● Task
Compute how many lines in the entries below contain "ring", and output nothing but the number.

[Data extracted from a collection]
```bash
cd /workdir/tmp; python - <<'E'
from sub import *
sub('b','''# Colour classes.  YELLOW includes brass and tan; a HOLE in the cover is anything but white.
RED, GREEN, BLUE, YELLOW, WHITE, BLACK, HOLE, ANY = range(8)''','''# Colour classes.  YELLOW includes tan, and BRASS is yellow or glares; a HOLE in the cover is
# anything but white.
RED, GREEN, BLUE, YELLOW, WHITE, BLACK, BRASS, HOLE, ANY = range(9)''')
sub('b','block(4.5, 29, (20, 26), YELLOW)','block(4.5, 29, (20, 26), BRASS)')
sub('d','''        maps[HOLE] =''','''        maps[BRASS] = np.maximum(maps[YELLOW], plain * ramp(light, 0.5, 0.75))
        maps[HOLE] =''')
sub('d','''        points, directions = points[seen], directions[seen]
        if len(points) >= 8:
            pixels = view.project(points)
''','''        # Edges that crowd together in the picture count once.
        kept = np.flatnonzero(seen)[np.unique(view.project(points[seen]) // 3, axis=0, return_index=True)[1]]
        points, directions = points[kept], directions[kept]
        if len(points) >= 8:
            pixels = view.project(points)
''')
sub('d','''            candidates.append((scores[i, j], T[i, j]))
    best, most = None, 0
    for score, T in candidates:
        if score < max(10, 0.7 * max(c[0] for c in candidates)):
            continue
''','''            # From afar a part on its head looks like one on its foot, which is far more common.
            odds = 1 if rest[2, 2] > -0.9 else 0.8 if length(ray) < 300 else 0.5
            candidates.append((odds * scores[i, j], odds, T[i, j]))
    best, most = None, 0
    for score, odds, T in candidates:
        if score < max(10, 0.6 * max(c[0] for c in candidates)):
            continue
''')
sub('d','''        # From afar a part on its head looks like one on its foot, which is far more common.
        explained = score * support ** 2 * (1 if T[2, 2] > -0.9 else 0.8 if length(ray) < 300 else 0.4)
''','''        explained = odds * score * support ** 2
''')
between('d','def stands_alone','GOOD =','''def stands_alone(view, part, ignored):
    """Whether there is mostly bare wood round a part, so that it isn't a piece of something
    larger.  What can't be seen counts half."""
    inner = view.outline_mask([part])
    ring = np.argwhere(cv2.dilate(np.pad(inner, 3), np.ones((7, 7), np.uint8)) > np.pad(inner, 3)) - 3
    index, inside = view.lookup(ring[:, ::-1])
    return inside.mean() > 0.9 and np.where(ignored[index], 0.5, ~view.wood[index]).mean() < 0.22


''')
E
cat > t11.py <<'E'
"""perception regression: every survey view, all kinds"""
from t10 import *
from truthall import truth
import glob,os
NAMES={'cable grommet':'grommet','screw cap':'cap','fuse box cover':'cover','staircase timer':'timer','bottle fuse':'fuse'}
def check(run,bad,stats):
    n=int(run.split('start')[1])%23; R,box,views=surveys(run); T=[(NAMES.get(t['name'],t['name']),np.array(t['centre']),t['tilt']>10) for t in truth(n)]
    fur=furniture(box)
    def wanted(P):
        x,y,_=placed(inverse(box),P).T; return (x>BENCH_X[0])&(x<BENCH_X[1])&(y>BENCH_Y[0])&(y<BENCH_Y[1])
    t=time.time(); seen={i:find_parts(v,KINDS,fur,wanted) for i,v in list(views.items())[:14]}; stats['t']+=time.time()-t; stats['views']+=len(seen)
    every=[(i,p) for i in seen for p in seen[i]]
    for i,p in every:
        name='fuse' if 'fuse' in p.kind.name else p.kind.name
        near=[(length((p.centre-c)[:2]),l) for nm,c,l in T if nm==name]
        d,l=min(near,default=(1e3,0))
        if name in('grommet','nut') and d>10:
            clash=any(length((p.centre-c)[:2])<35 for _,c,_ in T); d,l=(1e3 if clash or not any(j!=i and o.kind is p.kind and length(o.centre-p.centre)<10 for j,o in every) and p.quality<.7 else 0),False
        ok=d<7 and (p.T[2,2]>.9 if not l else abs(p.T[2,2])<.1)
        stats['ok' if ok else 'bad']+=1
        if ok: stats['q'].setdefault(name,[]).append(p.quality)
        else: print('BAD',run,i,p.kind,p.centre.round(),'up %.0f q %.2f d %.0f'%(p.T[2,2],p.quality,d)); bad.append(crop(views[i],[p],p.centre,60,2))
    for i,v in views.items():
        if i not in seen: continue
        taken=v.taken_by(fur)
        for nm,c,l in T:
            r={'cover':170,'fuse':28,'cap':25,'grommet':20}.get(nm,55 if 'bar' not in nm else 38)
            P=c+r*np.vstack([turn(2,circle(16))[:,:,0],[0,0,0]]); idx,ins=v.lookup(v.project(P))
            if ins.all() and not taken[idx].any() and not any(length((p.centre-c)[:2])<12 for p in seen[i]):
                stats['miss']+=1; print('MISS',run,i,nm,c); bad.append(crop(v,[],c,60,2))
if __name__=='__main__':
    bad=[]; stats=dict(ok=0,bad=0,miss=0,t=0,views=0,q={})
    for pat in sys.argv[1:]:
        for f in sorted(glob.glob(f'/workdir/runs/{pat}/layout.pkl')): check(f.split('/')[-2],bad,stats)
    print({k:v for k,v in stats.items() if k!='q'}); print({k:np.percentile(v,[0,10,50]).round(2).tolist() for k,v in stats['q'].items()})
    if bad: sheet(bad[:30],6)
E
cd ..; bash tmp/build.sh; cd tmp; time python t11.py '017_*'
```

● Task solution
2